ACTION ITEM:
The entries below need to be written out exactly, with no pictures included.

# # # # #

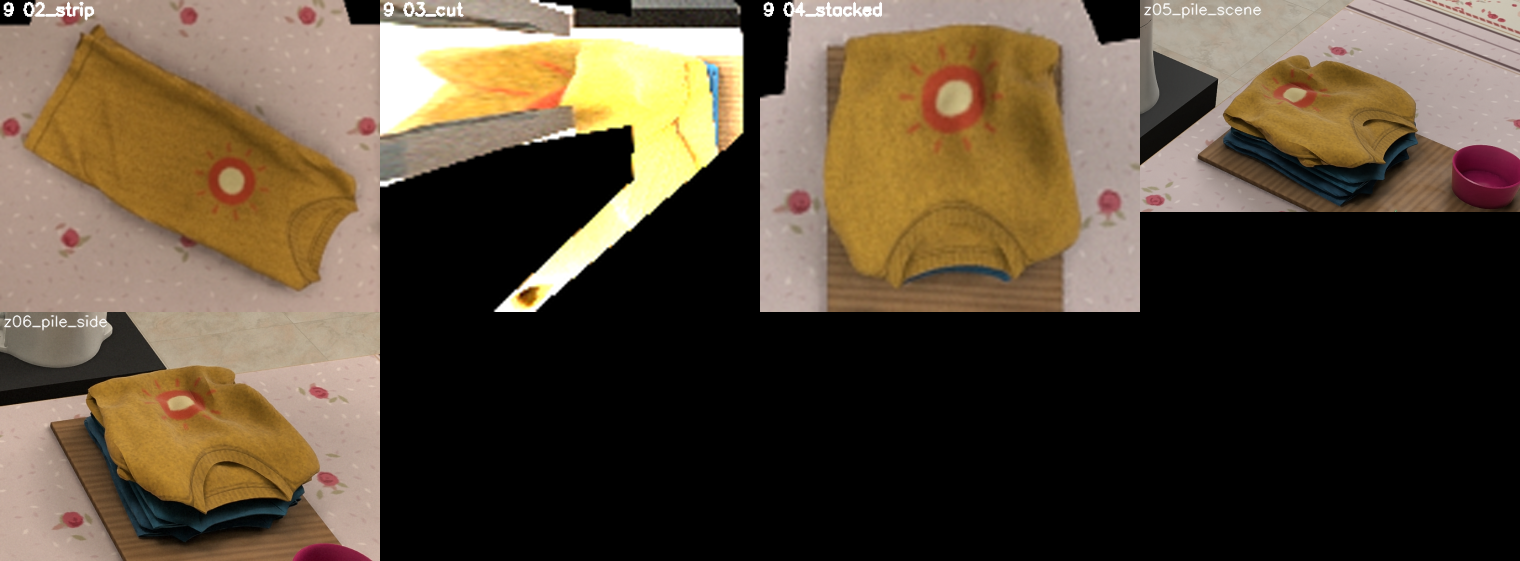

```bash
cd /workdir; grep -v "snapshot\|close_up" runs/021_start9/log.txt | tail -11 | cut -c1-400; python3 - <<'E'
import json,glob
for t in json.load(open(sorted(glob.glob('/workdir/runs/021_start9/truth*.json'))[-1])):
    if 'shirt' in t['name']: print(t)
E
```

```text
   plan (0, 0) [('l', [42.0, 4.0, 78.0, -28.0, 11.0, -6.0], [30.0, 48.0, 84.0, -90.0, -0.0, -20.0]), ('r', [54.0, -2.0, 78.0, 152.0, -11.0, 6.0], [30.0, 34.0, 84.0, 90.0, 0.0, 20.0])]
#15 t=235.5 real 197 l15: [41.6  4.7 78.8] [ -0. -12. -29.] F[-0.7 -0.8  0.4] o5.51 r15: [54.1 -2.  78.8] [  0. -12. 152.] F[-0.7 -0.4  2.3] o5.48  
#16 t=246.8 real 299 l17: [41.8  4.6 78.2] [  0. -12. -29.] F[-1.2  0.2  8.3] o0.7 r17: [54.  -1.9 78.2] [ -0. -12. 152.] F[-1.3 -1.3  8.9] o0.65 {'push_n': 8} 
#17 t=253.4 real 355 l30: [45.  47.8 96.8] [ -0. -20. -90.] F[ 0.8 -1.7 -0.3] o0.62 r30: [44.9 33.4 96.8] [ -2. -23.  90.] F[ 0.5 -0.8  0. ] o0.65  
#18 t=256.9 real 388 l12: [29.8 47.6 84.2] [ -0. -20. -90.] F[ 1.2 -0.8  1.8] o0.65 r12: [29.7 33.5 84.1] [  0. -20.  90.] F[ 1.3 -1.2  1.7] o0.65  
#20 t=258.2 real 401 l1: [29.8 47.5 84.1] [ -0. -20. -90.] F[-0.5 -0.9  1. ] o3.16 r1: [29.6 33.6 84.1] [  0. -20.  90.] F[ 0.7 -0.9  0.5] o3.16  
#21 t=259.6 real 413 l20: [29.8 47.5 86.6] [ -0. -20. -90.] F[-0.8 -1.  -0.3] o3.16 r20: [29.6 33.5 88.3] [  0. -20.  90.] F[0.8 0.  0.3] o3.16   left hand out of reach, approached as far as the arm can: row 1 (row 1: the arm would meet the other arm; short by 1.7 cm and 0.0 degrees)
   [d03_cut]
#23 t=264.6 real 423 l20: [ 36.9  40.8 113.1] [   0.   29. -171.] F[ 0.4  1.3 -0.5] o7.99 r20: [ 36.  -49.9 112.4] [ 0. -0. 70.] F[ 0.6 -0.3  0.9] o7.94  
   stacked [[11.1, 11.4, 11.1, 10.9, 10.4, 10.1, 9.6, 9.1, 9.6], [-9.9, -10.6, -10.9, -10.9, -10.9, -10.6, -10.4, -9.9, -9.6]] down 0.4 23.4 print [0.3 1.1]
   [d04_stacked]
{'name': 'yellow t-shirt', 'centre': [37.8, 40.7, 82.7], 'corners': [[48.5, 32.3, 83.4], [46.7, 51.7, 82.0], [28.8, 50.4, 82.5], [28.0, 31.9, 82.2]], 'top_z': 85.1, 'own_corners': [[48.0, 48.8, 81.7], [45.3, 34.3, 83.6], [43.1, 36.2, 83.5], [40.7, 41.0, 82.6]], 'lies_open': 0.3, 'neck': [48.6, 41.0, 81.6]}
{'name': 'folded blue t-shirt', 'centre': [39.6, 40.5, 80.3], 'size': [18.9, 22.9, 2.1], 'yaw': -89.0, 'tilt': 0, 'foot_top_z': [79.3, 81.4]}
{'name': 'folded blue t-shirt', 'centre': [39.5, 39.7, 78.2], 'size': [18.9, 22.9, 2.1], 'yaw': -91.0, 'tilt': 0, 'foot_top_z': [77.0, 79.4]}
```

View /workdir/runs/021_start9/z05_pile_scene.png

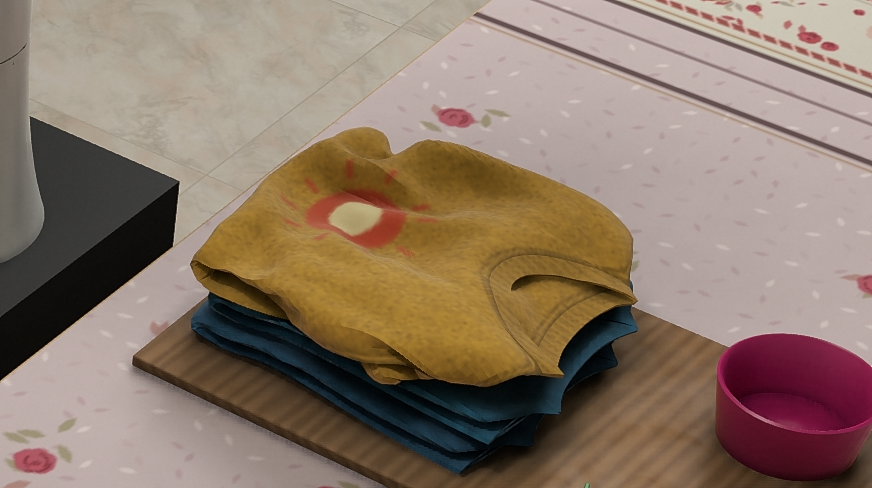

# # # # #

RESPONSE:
```bash
cd /workdir; grep -v "snapshot\|close_up" runs/021_start9/log.txt | tail -11 | cut -c1-400; python3 - <<'E'
import json,glob
for t in json.load(open(sorted(glob.glob('/workdir/runs/021_start9/truth*.json'))[-1])):
    if 'shirt' in t['name']: print(t)
E
```

```text
   plan (0, 0) [('l', [42.0, 4.0, 78.0, -28.0, 11.0, -6.0], [30.0, 48.0, 84.0, -90.0, -0.0, -20.0]), ('r', [54.0, -2.0, 78.0, 152.0, -11.0, 6.0], [30.0, 34.0, 84.0, 90.0, 0.0, 20.0])]
#15 t=235.5 real 197 l15: [41.6  4.7 78.8] [ -0. -12. -29.] F[-0.7 -0.8  0.4] o5.51 r15: [54.1 -2.  78.8] [  0. -12. 152.] F[-0.7 -0.4  2.3] o5.48  
#16 t=246.8 real 299 l17: [41.8  4.6 78.2] [  0. -12. -29.] F[-1.2  0.2  8.3] o0.7 r17: [54.  -1.9 78.2] [ -0. -12. 152.] F[-1.3 -1.3  8.9] o0.65 {'push_n': 8} 
#17 t=253.4 real 355 l30: [45.  47.8 96.8] [ -0. -20. -90.] F[ 0.8 -1.7 -0.3] o0.62 r30: [44.9 33.4 96.8] [ -2. -23.  90.] F[ 0.5 -0.8  0. ] o0.65  
#18 t=256.9 real 388 l12: [29.8 47.6 84.2] [ -0. -20. -90.] F[ 1.2 -0.8  1.8] o0.65 r12: [29.7 33.5 84.1] [  0. -20.  90.] F[ 1.3 -1.2  1.7] o0.65  
#20 t=258.2 real 401 l1: [29.8 47.5 84.1] [ -0. -20. -90.] F[-0.5 -0.9  1. ] o3.16 r1: [29.6 33.6 84.1] [  0. -20.  90.] F[ 0.7 -0.9  0.5] o3.16  
#21 t=259.6 real 413 l20: [29.8 47.5 86.6] [ -0. -20. -90.] F[-0.8 -1.  -0.3] o3.16 r20: [29.6 33.5 88.3] [  0. -20.  90.] F[0.8 0.  0.3] o3.16   left hand out of reach, approached as far as the arm can: row 1 (row 1: the arm would meet the other arm; short by 1.7 cm and 0.0 degrees)
   [d03_cut]
#23 t=264.6 real 423 l20: [ 36.9  40.8 113.1] [   0.   29. -171.] F[ 0.4  1.3 -0.5] o7.99 r20: [ 36.  -49.9 112.4] [ 0. -0. 70.] F[ 0.6 -0.3  0.9] o7.94  
   stacked [[11.1, 11.4, 11.1, 10.9, 10.4, 10.1, 9.6, 9.1, 9.6], [-9.9, -10.6, -10.9, -10.9, -10.9, -10.6, -10.4, -9.9, -9.6]] down 0.4 23.4 print [0.3 1.1]
   [d04_stacked]
{'name': 'yellow t-shirt', 'centre': [37.8, 40.7, 82.7], 'corners': [[48.5, 32.3, 83.4], [46.7, 51.7, 82.0], [28.8, 50.4, 82.5], [28.0, 31.9, 82.2]], 'top_z': 85.1, 'own_corners': [[48.0, 48.8, 81.7], [45.3, 34.3, 83.6], [43.1, 36.2, 83.5], [40.7, 41.0, 82.6]], 'lies_open': 0.3, 'neck': [48.6, 41.0, 81.6]}
{'name': 'folded blue t-shirt', 'centre': [39.6, 40.5, 80.3], 'size': [18.9, 22.9, 2.1], 'yaw': -89.0, 'tilt': 0, 'foot_top_z': [79.3, 81.4]}
{'name': 'folded blue t-shirt', 'centre': [39.5, 39.7, 78.2], 'size': [18.9, 22.9, 2.1], 'yaw': -91.0, 'tilt': 0, 'foot_top_z': [77.0, 79.4]}
```

View /workdir/runs/021_start9/z05_pile_scene.png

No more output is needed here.